Joined: Mon Aug 02, 2004 8:26 pm
Posts: 96
First Pepperpot: What's that on the television then?

Second Pepperpot: Looks like a penguin.

On the TV set there is indeed a penguin. It sits contentedly looking at them in a stuffed sort of way. There is nothing on the screen.

First Pepperpot: No, no, no, I didn't mean what's on the television set, I meant what program.

Second Pepperpot: Oh.

Second Pepperpot: It's funny that penguin being there innit? What's it doing there?

First Pepperpot: Standing.

Second Pepperpot: I can see that!

First Pepperpot: If it lays an egg, it will fall down the back of the television set.

Second Pepperpot: We'll have to watch that. Unless it's a male.

First Pepperpot: Ooh, I never thought of that.

Second Pepperpot: Yes, looks fairly butch.

First Pepperpot: Per'aps it's from next door.

Second Pepperpot: Penguins don't come from next door, they come from the Antarctic.

First Pepperpot: Burma.

Second Pepperpot: Why did say Burma?

First Pepperpot: I panicked.

Second Pepperpot: Oh. Perhaps it's from the zoo.

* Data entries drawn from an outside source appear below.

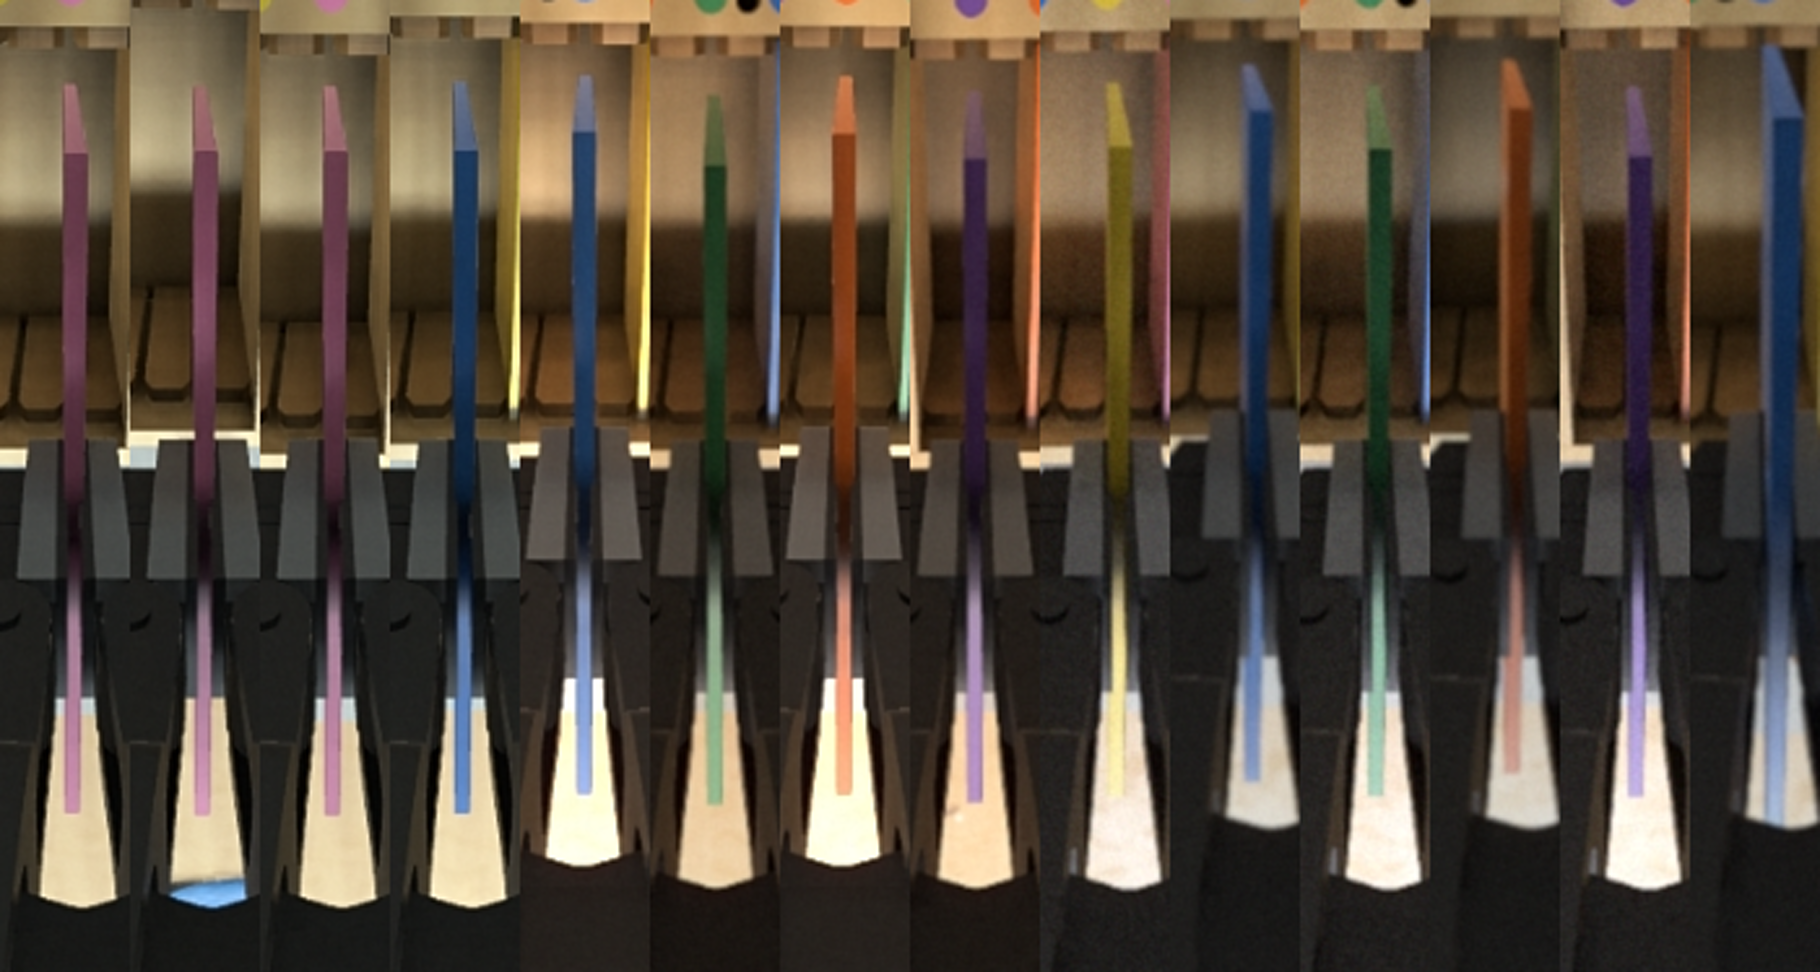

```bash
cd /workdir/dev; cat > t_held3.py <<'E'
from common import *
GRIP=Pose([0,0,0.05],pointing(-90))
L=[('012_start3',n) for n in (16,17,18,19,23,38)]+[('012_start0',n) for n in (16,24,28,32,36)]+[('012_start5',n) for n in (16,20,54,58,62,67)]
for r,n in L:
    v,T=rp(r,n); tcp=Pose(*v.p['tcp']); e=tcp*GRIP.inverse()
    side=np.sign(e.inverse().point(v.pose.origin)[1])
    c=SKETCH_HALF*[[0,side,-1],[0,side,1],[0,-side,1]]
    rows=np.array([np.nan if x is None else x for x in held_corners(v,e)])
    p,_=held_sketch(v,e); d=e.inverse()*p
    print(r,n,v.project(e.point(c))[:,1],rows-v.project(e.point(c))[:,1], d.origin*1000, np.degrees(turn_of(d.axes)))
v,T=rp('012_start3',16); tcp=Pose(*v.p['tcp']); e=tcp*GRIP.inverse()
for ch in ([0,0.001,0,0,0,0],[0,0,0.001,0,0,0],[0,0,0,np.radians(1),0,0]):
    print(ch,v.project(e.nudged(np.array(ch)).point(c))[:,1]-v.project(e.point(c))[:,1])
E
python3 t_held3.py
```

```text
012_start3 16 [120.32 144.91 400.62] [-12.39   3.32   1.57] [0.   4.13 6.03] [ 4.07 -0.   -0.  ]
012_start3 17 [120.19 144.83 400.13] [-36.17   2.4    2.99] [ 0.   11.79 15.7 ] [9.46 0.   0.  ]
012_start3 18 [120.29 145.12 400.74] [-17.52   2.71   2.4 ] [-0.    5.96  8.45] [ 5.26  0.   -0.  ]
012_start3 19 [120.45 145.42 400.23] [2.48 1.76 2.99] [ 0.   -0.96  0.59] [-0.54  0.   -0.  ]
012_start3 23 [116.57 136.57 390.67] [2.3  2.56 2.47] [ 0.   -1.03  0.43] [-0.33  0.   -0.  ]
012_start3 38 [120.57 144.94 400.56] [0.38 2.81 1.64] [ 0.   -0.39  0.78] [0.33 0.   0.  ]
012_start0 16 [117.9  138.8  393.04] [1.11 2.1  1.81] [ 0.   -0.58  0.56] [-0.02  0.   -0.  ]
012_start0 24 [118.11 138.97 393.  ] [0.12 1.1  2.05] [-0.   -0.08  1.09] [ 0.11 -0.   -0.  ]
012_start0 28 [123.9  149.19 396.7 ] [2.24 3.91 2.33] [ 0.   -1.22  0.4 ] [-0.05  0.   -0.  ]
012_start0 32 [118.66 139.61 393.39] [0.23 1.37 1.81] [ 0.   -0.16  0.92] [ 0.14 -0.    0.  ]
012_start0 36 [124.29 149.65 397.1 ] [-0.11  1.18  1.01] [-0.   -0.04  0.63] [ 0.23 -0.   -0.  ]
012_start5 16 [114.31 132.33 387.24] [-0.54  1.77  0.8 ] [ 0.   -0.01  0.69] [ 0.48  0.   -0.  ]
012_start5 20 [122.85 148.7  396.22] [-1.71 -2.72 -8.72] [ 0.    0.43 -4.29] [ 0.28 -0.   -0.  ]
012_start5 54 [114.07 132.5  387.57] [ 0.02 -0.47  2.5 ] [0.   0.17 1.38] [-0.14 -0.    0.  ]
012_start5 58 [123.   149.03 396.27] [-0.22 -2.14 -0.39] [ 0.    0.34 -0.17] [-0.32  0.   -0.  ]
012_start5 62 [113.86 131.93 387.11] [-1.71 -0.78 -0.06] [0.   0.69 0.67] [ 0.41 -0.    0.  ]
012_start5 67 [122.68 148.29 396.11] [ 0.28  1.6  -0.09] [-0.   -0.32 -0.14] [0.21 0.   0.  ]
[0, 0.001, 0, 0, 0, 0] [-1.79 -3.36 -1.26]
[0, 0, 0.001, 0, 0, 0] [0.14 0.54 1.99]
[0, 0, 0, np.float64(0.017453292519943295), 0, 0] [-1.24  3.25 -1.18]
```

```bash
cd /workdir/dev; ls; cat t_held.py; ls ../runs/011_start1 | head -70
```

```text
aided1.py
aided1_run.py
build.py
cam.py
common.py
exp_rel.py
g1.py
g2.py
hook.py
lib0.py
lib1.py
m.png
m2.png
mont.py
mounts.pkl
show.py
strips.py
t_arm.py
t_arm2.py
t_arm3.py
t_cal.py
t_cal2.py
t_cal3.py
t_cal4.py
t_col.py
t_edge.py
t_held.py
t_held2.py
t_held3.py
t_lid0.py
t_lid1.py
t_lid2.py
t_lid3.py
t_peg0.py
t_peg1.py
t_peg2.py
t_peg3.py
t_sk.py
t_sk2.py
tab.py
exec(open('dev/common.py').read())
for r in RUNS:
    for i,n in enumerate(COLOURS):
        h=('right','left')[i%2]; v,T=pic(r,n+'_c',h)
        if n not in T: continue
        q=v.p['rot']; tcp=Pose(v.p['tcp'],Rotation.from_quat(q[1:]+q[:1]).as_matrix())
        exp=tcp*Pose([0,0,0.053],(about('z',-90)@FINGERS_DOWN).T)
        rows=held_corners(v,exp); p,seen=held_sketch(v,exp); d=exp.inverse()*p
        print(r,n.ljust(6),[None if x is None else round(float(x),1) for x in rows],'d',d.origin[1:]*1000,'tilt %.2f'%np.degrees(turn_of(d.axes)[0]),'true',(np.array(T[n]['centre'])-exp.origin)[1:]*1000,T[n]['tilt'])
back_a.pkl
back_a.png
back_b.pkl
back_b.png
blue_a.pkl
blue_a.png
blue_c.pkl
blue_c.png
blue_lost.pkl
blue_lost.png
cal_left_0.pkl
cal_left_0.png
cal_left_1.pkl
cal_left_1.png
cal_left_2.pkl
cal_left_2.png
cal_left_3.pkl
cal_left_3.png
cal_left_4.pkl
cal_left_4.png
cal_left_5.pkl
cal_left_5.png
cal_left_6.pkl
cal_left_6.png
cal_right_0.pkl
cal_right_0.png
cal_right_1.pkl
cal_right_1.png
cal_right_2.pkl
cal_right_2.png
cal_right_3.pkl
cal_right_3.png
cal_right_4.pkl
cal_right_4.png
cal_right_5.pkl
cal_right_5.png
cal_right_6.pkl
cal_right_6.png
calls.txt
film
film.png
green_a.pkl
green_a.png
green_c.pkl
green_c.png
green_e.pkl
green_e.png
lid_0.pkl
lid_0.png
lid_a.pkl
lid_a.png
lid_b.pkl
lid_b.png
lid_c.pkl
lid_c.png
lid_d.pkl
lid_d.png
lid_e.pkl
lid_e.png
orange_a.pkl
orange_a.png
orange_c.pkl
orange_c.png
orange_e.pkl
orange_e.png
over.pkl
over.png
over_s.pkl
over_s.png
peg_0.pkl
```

First Pepperpot: Which zoo?

Second Pepperpot: How should I know which zoo? I'm not Doctor bloody Bernowski.

First Pepperpot: How does Doctor Bernowski know which zoo it came from?

Second Pepperpot: He knows everything.

First Pepperpot: Oooh, I wouldn't like that, that'd take all the mystery out of life. Anyway, if it came from the zoo, it would have 'property of the zoo' stamped on it.

Second Pepperpot: No it wouldn't. They don't stamp animals 'property of the zoo'. You can't stamp a huge lion.

First Pepperpot: They stamp them when they're small.

Second Pepperpot: What happens when they molt?

First Pepperpot: Lions don't molt.

Second Pepperpot: No, but penguins do. There, I've run rings around you logically.

First Pepperpot: Oh, intercourse the penguin.

On the TV screen there now appears an announcer.

TV Announcer: It's just gone 8 o'clock and time for the penguin on top of your television set to explode.

First Pepperpot: How did he know that was going to happen?!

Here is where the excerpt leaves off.